Ничего. Я потерла лоб. С разумом я тоже могу поиграть.
- Не выходи больше из дому одна, - попросила я Софью. – Мало ли что…
- Он мужчин выбирает…
- Просто женщин мы не искали, - я встала и подавила зевок. Надо поспать. Есть еще пару часов, а там… там будет скучно, нудно и обыкновенно. Как всегда. – Да и… в целом… город незнакомый. Мало ли что.

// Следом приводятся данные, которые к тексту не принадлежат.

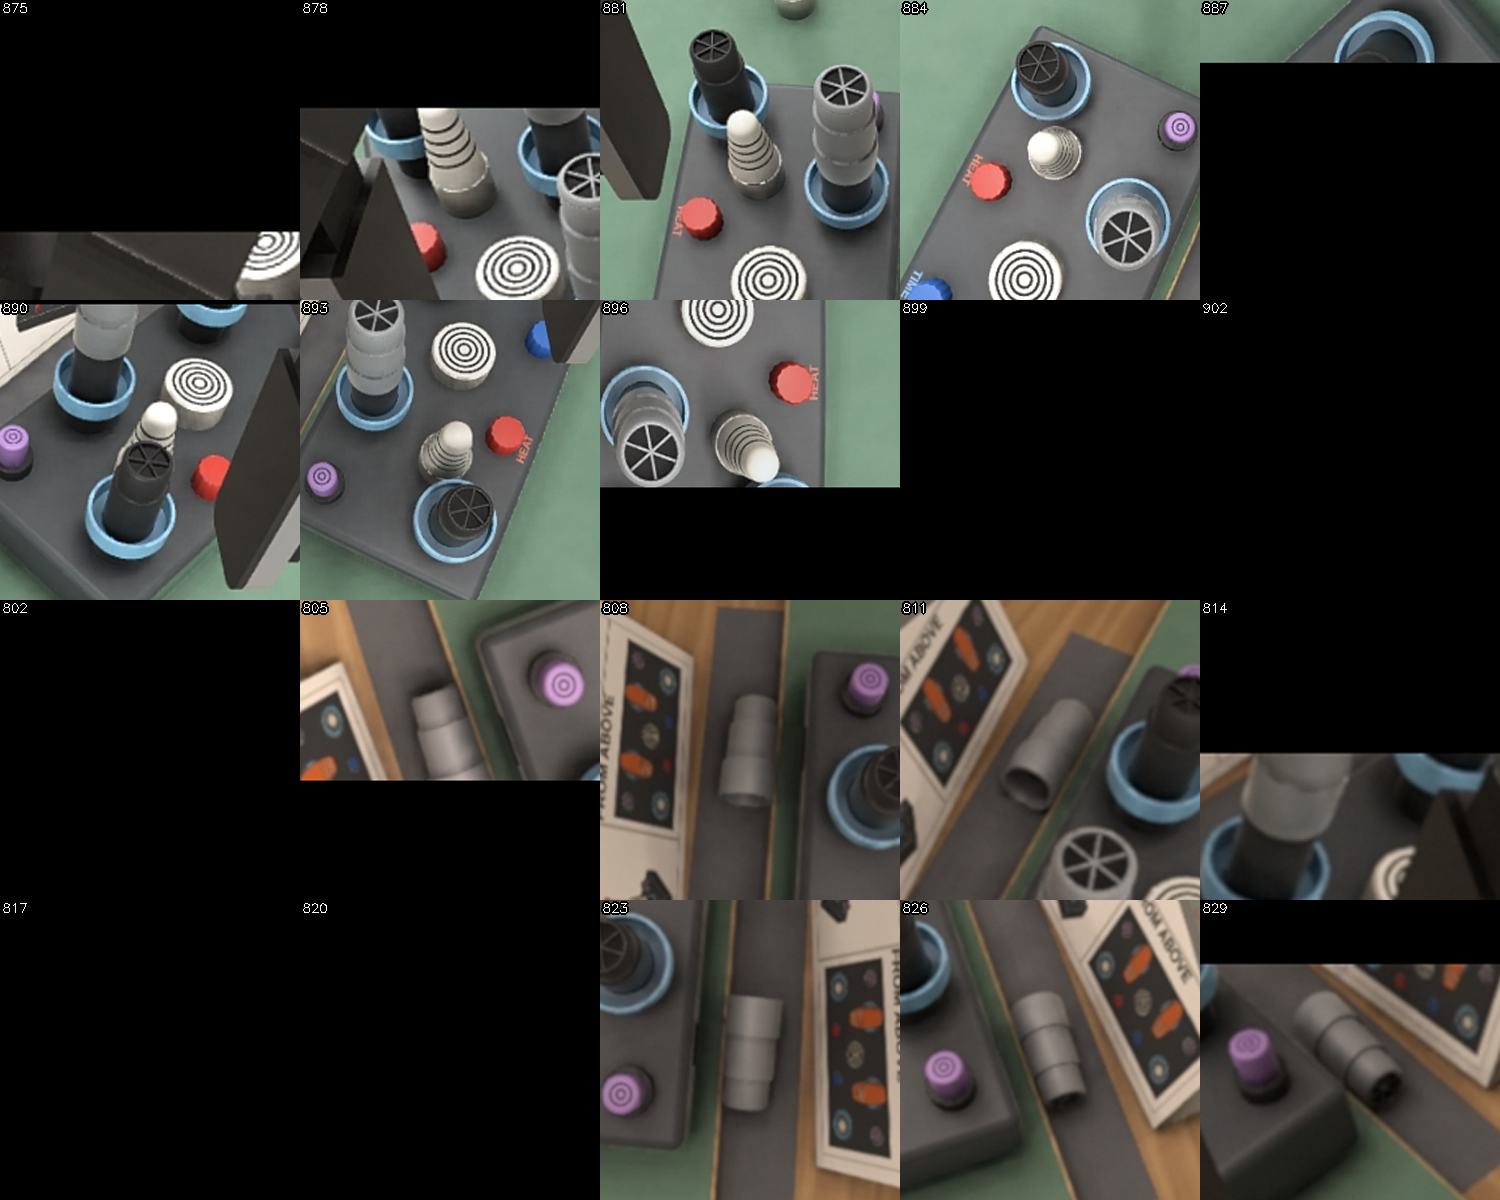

[1] Вполне реальный рецепт из журнала 50-х гг, правда, американского. Автор не знает, насколько это съедобно.
Глава 20 Петли
Глава 20 Петли
«Во многом свойства охоты определяются характером дичи, ибо у каждого зверя свои повадки, каковые доброму охотнику надлежит ведать. И уж после, выстаиваясь под эту самую повадку, определять…»
«Советы молодому охотнику», статья князя Перепелицкого, главы «Общества любителей охоты и рыбалки»
- Так, ваше благородие, - женщина в темном платке, наброшенном поверх седых волос, отчаянно избегала прямого взгляда. Она и сидела-то бочком, на самом краешке стула, словно готовая в любой момент вскочить и сбежать. – Ваша правда… ушел и не вернулся.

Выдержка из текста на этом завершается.